Este primeiro momento da avaliação
tradicional corresponde também ao diagnóstico em que predominam as etiquetas
com a aceitação incondicional dos resultados dos testes psicológicos, facto que
contribui para a redução do psicólogo à situação de passador de testes. Sendo a
etiquetagem um dos aspectos negativos do diagnóstico, esta representa um perigo
real, em situações interpretadas como:
·
Quando
etiquetamos ou rotulamos um sujeito implicitamente estamos a prendê-lo à sua
situação sendo que isto “enterra definitivamente o sujeito numa condição que à
partida talvez não fosse irreversível”;
·
O
rótulo atribuído tem uma conotação negativa, muitas vezes com efeito semelhante
à doença;
·
As
medidas terapêuticas que são muitas vezes mais discriminativas do que
integrativas. A própria etiquetagem justifica medidas discriminativas que
reforçam a manutenção do sujeito numa situação diferente sendo que este perigo
aumenta quando se avaliam crianças. As crianças evidenciam uma grande
capacidade de plasticidade cerebral e de mudança comportamental, onde
parece-nos evidente que a avaliação psicológica das mesmas deve ser
extremamente sensível e cirúrgica na conclusão de diagnósticos de carácter
permanente, estanque e definitivo.
O diagnóstico tradicional permitiu que
o psicólogo fosse considerado como mero calculador de Q.I.s., sendo que este
exemplo de prática clínica, diagnóstico baseado unicamente no Q.I., é falseado
pois dá-nos uma “quantidade” de inteligência que não tem muita preponderância e
efetividade com a qualidade desta, nem com as variáveis presentes na sua
obtenção e maturação.
Poderemos ver um segundo momento
conceptual da avaliação psicológica definindo esta como uma dinâmica de
avaliação do comportamento do indivíduo como parte integrante da intervenção
com o mesmo, devendo manter-se uma interação harmoniosa e coerente estes dois
processos.

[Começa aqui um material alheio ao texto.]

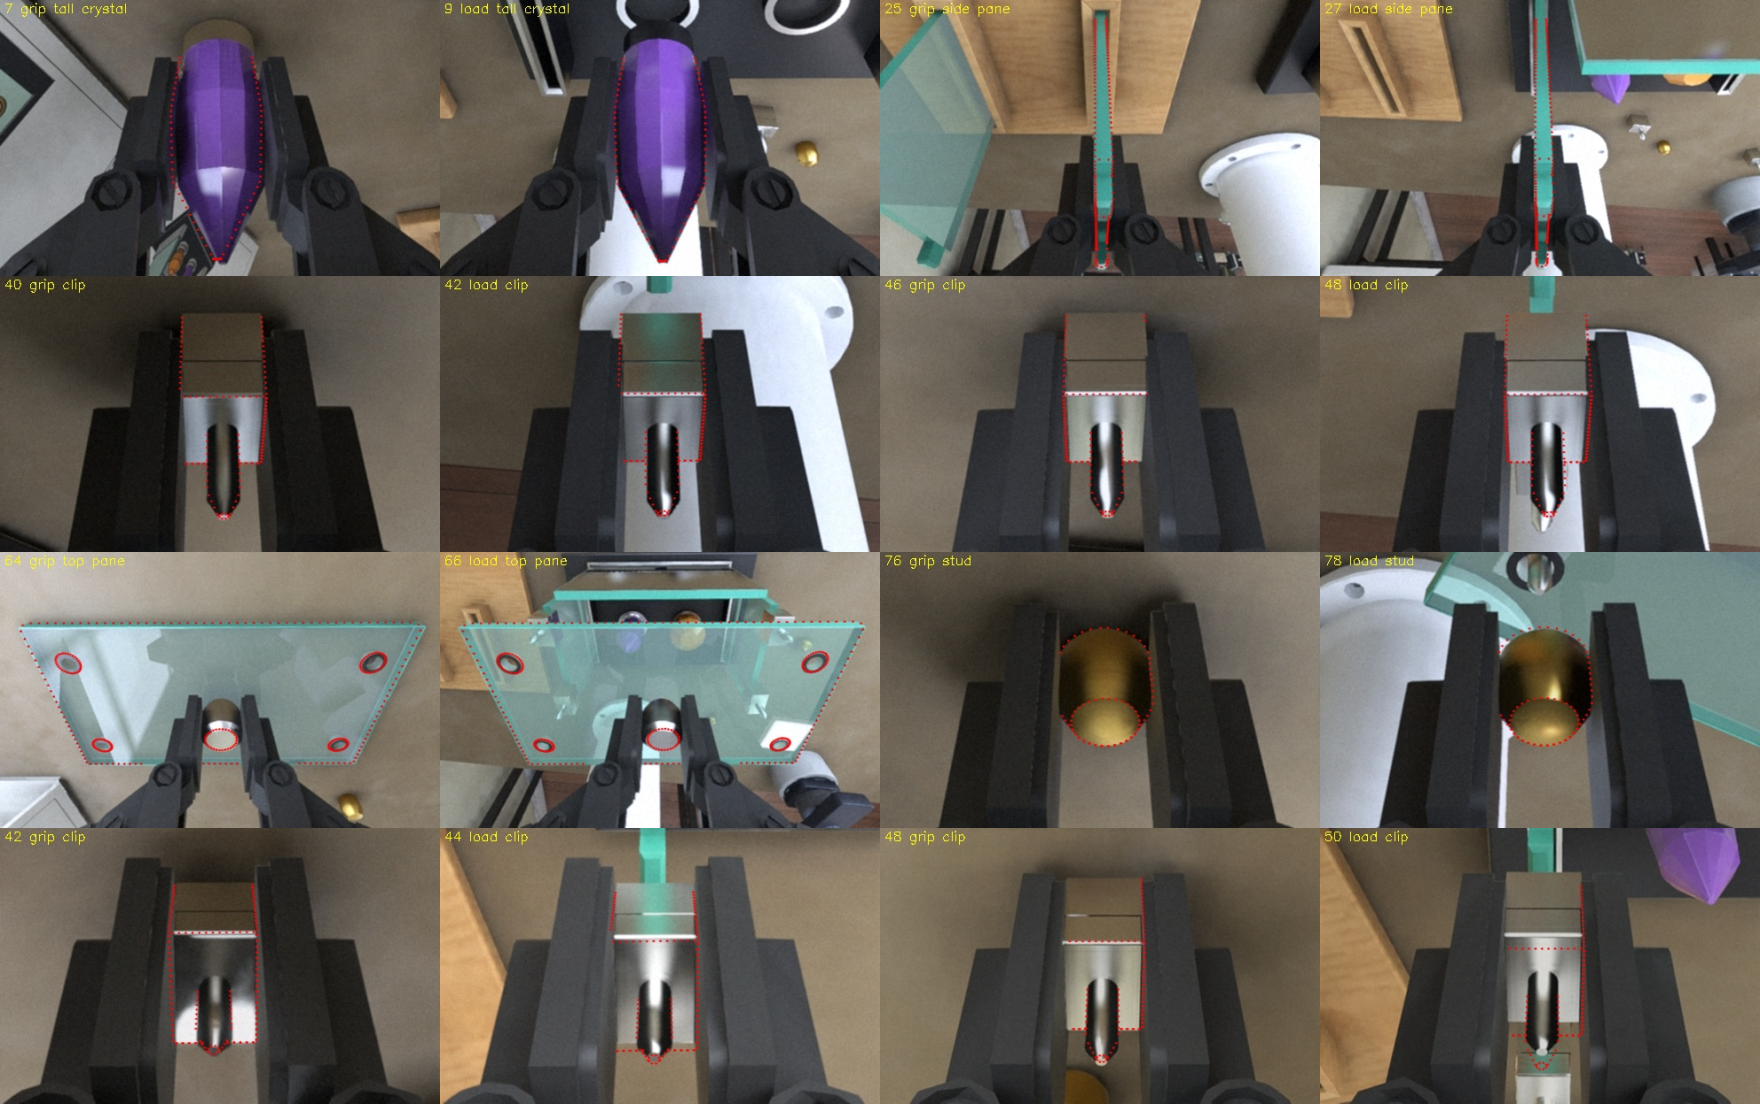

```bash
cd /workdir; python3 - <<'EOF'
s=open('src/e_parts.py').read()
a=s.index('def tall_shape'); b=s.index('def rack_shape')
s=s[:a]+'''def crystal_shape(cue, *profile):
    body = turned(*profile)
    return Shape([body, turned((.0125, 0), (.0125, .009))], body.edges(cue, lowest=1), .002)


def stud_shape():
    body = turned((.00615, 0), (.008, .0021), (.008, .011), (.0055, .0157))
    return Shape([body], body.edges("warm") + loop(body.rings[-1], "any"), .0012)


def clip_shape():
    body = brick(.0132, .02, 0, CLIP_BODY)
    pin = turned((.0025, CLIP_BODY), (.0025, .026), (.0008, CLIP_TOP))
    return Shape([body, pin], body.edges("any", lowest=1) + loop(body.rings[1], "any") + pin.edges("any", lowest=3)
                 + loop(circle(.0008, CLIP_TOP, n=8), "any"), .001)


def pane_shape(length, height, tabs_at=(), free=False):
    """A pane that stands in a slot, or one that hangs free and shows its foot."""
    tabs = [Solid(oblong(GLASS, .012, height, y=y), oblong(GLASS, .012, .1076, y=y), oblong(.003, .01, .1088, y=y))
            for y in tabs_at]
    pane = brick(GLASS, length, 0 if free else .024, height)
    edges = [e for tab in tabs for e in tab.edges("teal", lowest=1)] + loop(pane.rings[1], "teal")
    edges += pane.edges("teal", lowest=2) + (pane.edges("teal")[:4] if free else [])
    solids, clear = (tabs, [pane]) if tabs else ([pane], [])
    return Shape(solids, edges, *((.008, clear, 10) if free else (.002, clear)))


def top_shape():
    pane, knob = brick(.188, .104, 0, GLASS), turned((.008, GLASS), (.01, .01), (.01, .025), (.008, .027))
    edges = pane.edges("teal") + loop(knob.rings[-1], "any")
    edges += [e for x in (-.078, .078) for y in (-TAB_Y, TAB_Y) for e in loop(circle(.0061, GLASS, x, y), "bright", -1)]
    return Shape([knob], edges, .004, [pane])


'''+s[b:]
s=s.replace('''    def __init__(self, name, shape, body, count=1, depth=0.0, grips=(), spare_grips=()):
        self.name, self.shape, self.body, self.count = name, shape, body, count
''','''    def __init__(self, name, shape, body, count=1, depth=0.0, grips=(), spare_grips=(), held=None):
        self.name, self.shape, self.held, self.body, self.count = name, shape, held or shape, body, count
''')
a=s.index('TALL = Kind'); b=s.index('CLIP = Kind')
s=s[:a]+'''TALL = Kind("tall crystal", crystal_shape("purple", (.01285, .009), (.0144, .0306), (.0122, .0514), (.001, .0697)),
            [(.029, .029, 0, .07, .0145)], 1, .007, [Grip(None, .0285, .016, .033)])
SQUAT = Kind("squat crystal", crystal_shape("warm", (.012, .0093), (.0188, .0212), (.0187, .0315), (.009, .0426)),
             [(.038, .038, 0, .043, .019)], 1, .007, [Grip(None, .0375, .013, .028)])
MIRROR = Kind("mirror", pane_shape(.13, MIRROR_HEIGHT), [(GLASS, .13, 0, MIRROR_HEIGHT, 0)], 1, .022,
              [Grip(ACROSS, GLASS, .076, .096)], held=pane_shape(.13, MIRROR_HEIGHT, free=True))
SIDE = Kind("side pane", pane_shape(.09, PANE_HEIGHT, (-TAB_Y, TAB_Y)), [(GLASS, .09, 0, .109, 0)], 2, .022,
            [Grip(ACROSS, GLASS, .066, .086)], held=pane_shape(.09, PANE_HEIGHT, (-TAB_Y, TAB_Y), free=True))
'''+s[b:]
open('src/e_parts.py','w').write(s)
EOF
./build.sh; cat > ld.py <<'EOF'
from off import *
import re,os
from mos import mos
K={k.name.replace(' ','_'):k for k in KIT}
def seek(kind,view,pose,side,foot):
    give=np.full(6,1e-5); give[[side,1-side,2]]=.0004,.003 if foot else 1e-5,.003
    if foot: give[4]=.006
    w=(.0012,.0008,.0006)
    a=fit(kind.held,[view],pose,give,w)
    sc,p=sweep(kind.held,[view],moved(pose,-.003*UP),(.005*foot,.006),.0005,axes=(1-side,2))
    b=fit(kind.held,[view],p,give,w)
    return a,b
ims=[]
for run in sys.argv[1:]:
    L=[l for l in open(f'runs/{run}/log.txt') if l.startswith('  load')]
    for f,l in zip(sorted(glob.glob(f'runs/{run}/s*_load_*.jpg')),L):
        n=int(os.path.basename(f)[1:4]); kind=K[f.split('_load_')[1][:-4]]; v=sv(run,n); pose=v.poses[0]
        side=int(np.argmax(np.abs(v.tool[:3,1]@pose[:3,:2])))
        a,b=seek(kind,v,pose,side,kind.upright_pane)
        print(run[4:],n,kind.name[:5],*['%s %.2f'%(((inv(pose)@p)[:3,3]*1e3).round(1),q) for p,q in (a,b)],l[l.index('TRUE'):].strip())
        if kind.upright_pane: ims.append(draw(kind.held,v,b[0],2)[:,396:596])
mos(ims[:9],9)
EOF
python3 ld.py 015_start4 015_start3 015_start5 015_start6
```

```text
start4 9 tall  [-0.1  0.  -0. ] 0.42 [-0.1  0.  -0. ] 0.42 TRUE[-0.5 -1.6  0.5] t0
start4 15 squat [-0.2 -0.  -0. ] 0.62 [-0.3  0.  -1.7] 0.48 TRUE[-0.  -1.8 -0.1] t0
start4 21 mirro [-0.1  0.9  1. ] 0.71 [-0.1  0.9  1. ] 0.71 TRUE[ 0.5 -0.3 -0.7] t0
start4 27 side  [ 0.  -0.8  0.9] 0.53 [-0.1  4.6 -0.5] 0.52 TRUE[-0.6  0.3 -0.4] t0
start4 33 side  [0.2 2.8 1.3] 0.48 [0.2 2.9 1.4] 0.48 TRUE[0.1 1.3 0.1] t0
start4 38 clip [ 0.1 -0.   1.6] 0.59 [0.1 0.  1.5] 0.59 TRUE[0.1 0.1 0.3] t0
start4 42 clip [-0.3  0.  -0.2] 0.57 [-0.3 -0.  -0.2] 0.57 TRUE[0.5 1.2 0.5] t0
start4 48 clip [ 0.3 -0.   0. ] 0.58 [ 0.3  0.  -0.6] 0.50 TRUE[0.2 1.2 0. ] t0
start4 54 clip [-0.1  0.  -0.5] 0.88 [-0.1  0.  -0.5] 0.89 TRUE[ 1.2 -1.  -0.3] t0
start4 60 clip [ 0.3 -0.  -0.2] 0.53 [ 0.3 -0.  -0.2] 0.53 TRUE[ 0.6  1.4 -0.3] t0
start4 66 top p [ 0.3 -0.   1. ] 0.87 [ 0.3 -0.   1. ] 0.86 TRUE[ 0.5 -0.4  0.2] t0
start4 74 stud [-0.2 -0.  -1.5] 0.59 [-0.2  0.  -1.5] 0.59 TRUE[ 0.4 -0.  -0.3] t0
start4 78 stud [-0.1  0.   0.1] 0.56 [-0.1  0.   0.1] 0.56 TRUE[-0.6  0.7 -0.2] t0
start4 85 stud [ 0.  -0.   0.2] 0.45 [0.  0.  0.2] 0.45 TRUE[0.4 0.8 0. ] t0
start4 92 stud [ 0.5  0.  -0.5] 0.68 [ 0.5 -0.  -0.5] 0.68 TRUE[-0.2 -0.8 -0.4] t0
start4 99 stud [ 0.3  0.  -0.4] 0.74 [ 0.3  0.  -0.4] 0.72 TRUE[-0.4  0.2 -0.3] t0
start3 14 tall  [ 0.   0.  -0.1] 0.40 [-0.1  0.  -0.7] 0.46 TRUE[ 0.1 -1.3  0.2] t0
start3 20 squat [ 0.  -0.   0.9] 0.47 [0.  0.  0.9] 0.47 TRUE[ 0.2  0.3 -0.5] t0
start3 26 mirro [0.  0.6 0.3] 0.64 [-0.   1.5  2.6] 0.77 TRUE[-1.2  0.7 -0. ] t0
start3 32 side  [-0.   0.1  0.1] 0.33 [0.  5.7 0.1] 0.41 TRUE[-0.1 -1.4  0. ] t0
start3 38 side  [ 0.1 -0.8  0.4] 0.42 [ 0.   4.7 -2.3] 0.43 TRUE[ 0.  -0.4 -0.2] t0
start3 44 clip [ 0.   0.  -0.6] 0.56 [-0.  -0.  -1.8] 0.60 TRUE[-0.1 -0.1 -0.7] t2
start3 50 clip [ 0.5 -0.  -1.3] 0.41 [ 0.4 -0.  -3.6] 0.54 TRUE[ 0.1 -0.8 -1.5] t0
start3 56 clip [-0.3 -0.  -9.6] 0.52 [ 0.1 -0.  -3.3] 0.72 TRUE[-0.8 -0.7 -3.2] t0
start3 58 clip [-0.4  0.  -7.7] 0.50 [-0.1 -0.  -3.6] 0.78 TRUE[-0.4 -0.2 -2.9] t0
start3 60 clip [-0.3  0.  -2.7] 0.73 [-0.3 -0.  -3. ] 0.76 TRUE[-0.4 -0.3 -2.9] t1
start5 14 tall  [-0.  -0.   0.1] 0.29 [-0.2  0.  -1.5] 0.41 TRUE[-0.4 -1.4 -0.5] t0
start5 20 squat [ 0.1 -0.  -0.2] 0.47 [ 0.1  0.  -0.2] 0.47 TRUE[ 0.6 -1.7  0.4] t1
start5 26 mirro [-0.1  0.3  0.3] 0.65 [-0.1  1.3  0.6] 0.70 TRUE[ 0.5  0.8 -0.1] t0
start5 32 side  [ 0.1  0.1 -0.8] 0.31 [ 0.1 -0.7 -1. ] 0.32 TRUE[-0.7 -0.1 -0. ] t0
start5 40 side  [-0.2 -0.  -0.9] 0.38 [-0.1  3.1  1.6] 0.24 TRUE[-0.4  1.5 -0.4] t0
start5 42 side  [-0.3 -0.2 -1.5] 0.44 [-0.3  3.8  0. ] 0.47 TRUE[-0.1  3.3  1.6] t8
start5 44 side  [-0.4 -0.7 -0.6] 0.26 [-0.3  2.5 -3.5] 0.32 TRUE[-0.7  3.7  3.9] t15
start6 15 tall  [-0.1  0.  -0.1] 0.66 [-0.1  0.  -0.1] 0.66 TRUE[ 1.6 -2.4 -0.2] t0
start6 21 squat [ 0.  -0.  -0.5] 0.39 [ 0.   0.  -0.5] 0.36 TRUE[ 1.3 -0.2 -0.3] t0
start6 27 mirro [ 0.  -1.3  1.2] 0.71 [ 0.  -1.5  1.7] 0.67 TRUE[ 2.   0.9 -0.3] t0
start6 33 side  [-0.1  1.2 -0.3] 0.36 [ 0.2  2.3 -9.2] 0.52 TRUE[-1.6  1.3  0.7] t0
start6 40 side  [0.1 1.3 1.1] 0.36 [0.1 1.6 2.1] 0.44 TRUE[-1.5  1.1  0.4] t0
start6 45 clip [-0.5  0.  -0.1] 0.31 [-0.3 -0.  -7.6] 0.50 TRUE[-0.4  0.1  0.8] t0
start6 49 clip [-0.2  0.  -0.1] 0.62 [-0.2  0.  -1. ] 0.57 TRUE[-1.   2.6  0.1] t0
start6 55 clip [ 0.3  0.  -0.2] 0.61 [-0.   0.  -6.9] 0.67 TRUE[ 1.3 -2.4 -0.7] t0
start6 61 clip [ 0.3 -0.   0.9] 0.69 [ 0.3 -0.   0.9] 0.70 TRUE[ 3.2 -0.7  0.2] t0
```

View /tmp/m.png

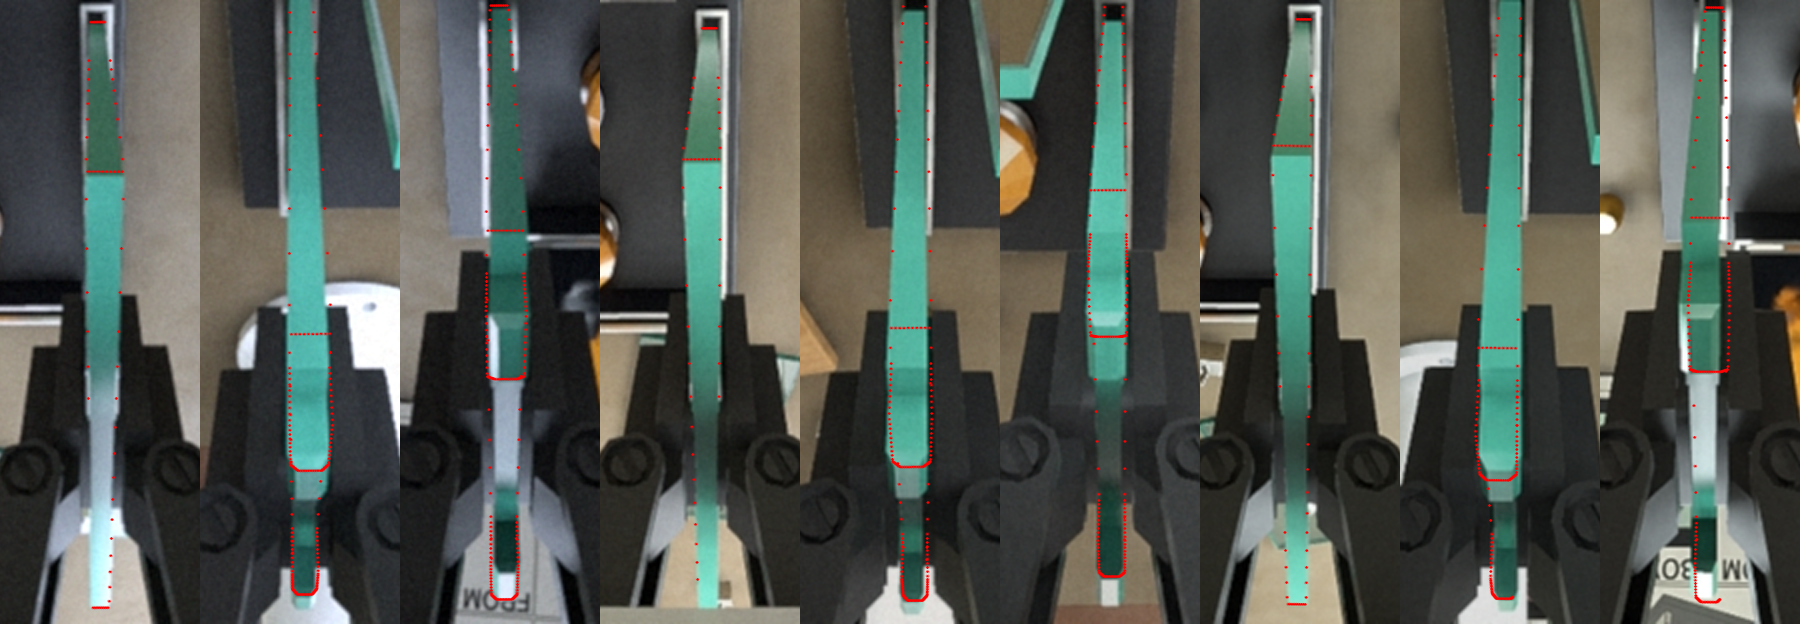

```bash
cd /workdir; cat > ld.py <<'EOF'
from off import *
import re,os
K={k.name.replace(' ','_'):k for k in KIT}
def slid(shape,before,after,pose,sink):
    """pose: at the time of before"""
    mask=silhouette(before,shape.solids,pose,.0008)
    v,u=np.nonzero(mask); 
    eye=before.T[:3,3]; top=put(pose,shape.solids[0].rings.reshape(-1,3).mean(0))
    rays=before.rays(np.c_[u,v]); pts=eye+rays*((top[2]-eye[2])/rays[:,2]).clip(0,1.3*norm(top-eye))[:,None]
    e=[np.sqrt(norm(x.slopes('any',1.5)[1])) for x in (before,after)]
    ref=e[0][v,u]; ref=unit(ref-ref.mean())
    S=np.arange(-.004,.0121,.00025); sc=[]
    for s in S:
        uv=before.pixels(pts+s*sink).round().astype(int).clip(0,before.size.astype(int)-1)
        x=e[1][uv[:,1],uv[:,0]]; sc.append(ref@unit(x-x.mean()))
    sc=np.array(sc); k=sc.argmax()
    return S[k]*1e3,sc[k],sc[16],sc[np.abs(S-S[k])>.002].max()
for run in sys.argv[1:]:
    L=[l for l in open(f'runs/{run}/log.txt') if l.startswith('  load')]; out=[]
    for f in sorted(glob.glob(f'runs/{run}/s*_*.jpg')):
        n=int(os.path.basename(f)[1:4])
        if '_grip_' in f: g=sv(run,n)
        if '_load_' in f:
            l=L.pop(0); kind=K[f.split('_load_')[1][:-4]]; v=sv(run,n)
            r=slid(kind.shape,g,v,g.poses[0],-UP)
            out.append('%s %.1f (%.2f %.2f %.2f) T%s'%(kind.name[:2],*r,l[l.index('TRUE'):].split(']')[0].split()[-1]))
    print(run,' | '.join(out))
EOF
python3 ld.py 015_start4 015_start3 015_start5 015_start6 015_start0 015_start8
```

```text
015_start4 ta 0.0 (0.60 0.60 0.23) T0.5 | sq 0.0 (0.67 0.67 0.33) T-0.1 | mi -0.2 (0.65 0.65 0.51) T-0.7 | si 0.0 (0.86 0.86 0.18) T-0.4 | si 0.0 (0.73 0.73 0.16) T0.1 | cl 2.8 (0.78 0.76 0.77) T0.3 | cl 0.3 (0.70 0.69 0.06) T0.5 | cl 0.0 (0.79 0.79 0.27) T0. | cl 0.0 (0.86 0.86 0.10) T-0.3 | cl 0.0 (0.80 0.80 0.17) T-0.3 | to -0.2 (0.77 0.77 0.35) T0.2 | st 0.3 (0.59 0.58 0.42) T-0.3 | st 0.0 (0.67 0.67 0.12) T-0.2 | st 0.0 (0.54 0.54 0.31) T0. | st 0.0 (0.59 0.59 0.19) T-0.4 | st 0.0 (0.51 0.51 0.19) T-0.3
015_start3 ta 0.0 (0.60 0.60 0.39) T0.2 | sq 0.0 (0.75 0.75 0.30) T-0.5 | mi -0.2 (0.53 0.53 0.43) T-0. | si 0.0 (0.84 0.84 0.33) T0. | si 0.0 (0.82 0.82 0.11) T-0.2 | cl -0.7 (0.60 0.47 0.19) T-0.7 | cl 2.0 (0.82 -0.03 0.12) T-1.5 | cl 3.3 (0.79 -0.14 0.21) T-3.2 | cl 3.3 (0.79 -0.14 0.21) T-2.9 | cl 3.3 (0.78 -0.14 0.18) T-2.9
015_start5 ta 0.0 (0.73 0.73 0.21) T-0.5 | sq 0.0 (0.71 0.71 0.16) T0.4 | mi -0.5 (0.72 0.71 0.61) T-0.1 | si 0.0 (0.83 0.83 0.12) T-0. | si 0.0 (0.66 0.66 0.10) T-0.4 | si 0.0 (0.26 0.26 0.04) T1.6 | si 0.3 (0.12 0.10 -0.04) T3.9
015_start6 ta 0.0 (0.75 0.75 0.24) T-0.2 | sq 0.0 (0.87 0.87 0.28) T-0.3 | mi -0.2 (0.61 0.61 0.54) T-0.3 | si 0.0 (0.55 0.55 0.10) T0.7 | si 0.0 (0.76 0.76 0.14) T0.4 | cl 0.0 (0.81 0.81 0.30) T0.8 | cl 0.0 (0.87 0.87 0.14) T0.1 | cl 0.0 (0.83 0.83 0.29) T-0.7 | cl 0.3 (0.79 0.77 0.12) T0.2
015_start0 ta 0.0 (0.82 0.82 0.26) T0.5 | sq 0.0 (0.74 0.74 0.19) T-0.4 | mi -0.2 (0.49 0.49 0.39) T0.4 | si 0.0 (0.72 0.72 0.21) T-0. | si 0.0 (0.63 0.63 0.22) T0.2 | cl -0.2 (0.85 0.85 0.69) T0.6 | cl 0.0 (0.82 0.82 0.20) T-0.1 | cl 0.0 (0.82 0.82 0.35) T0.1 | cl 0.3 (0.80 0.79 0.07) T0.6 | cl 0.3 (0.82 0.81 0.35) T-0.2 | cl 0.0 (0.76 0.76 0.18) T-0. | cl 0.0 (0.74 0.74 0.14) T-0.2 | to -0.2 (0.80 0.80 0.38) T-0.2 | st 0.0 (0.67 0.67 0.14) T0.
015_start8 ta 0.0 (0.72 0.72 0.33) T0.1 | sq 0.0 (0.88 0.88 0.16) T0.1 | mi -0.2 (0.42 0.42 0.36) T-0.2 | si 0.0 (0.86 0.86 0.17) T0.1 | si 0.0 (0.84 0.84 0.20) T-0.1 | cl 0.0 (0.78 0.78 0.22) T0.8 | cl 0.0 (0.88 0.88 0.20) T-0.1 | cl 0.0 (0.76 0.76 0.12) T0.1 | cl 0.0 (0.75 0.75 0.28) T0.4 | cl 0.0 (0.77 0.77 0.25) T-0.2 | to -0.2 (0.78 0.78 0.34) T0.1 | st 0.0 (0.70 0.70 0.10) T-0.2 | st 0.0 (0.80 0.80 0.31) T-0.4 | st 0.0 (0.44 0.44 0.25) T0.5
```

Uma vez iniciada a avaliação e, considerando-se possuidor de alguns
dados acerca do sujeito, o psicólogo utilizará estes como ponto de partida para
um melhor conhecimento daquele. A avaliação psicológica e consequentes
conclusões diagnósticas passam a ser um processo continuamente reformulado pelo
feedback estabelecido com o indivíduo, adequando-se cada vez mais à realidade
deste e modificando-se face aos seus progressos. À medida que as avaliações se
tornam mais diferenciadas e mais definidas, promovem-se conceitos interventivos
mais fidedignos de alcançarem verdadeiras respostas terapêuticas em
conveniência do bem-estar do individuo. Surgem, por outro lado, conceitos com
conotações negativas menos intensas. A recusa da etiquetagem na psicologia traduz-se
também no deixar-se de utilizar “obsessivamente” o termo de diagnóstico e
passar-se a uma disciplina de avaliação psicológica funcional e apaziguadora de
rótulos clínicos.
Em Psicologia existe pois a necessidade
de se estudar as modificações e dificuldades de comportamento cognitivo e
ambiental, existindo um crescente interesse para com os aspectos positivos – o
que é mobilizável no sujeito – ou seja, com o que é possível e construtivo
mudar nele. Para o efeito impuseram-se melhorias de rigor científico na
utilização de instrumentos de avaliação psicológica e uma maior interação de
modelos teóricos (revisão profunda dos modelos e suas metodologias);
aperfeiçoamento das técnicas de entrevista e de avaliação informal; e a
avaliação ecológica.
Na psicologia moderna e atual, talvez
seja interessante criar-se um desassossego constante e permanente nesta
discussão clínica sobre a dinâmica de avaliação psicológica, de modo a que ela
tenha sempre no seu horizonte a necessidade de um saber científico cada vez mais
humanizado e multifacetado que promova respostas às afecções e conflitos
psicológicos da sociedade do presente.